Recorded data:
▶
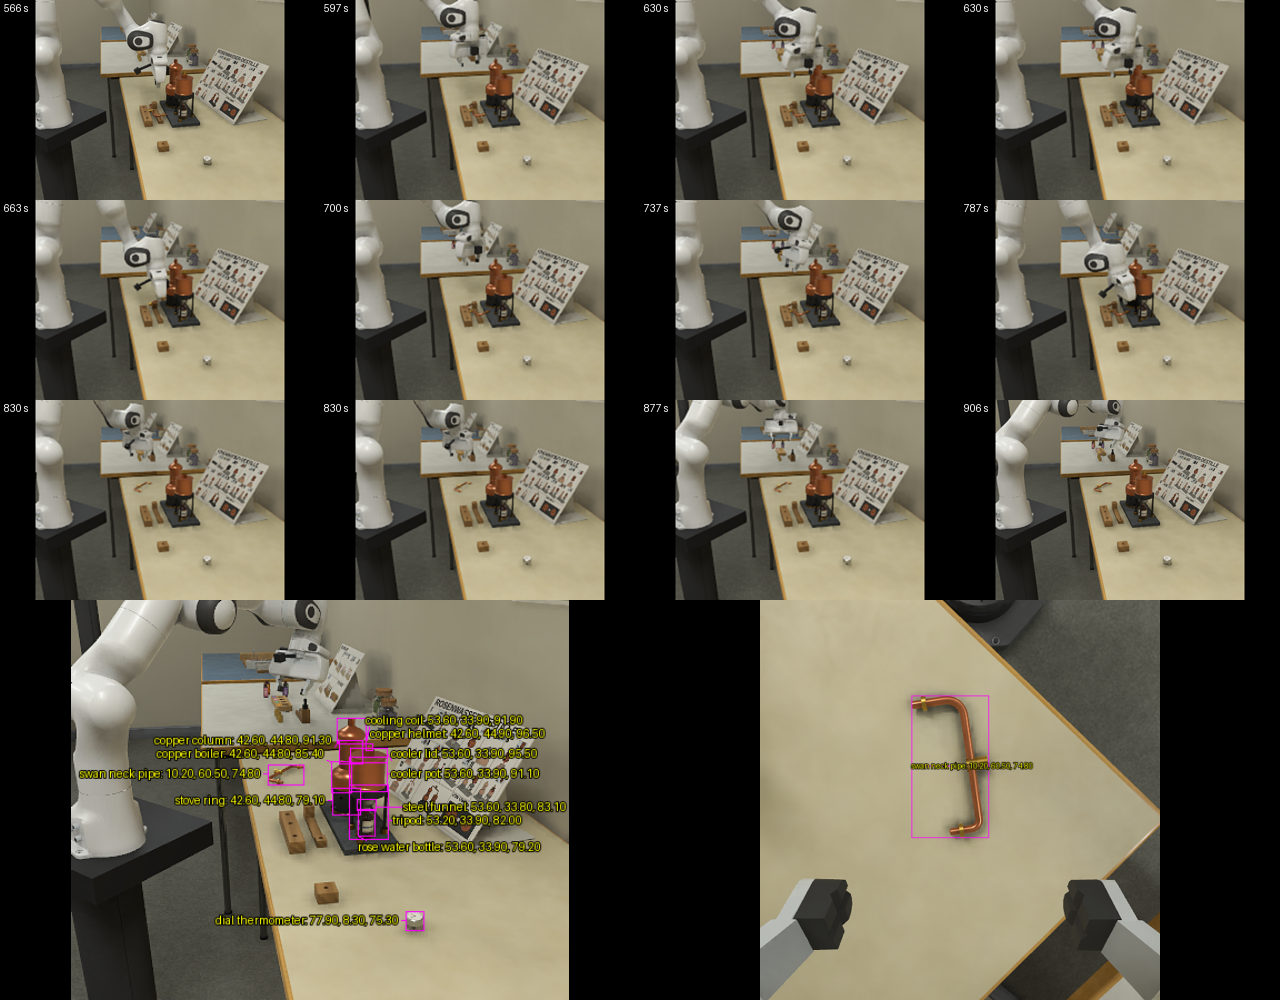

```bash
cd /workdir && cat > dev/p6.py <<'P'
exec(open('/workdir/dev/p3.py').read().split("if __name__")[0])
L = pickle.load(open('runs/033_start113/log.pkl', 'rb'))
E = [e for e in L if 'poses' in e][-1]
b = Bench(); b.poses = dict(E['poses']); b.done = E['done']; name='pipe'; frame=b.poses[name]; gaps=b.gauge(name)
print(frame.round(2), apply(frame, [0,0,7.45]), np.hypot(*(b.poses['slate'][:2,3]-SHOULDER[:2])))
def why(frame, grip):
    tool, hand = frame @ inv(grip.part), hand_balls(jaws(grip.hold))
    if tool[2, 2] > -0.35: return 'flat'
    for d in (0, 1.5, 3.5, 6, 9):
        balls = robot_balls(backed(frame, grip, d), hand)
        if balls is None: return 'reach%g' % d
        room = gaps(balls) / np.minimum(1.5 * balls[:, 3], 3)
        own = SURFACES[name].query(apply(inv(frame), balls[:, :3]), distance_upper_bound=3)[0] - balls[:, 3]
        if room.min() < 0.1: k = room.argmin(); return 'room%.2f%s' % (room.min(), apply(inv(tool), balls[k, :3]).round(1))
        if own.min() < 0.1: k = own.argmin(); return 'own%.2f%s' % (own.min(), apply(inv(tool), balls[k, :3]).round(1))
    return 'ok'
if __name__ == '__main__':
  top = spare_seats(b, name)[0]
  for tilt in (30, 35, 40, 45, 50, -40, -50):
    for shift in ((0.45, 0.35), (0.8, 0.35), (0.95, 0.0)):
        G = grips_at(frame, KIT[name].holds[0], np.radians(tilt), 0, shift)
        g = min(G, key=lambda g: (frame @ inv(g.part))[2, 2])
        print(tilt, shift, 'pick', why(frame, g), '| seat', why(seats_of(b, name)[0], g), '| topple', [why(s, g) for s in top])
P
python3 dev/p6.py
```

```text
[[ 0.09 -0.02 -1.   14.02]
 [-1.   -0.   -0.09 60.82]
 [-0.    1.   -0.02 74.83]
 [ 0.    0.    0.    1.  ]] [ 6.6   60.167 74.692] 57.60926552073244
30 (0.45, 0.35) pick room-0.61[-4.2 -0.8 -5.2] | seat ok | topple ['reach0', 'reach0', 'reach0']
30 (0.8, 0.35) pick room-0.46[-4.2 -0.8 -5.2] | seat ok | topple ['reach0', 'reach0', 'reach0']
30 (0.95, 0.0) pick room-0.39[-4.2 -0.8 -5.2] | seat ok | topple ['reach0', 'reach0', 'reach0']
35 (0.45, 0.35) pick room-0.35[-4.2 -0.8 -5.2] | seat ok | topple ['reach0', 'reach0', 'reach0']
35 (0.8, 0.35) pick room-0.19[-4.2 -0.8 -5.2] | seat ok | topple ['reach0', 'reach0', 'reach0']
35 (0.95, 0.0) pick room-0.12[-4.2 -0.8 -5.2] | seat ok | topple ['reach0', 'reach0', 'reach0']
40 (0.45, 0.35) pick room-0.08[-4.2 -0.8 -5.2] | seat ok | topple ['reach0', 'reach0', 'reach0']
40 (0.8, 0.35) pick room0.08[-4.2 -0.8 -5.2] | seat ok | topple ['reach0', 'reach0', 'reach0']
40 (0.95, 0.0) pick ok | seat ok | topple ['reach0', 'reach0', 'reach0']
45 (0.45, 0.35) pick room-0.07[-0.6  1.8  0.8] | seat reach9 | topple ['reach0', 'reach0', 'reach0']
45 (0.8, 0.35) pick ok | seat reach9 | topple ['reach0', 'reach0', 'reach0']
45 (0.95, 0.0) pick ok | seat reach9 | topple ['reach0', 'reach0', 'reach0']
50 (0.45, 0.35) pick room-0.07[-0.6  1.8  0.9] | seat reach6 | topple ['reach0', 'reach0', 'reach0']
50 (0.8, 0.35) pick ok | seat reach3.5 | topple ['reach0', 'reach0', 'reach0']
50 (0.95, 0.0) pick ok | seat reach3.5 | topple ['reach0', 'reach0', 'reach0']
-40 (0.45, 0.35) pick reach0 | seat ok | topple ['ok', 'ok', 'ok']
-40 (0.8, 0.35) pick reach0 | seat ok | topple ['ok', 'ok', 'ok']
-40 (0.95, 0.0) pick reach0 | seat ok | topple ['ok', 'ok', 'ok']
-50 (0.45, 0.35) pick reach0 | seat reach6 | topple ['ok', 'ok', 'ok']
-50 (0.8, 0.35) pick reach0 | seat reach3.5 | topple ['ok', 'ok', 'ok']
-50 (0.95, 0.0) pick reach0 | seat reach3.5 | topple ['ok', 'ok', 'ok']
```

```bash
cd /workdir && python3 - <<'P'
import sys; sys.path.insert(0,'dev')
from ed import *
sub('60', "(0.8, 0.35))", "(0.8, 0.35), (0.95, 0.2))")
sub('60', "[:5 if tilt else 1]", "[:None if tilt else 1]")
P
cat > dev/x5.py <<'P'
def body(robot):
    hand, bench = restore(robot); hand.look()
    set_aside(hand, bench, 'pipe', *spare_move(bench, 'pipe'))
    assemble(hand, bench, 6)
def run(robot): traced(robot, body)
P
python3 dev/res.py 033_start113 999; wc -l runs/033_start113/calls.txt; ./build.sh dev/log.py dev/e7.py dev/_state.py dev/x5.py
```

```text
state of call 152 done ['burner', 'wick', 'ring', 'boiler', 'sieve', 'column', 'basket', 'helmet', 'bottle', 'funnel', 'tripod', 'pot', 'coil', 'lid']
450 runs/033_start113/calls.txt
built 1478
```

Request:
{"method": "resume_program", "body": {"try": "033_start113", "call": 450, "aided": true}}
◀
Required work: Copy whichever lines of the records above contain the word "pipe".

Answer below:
b = Bench(); b.poses = dict(E['poses']); b.done = E['done']; name='pipe'; frame=b.poses[name]; gaps=b.gauge(name)
    set_aside(hand, bench, 'pipe', *spare_move(bench, 'pipe'))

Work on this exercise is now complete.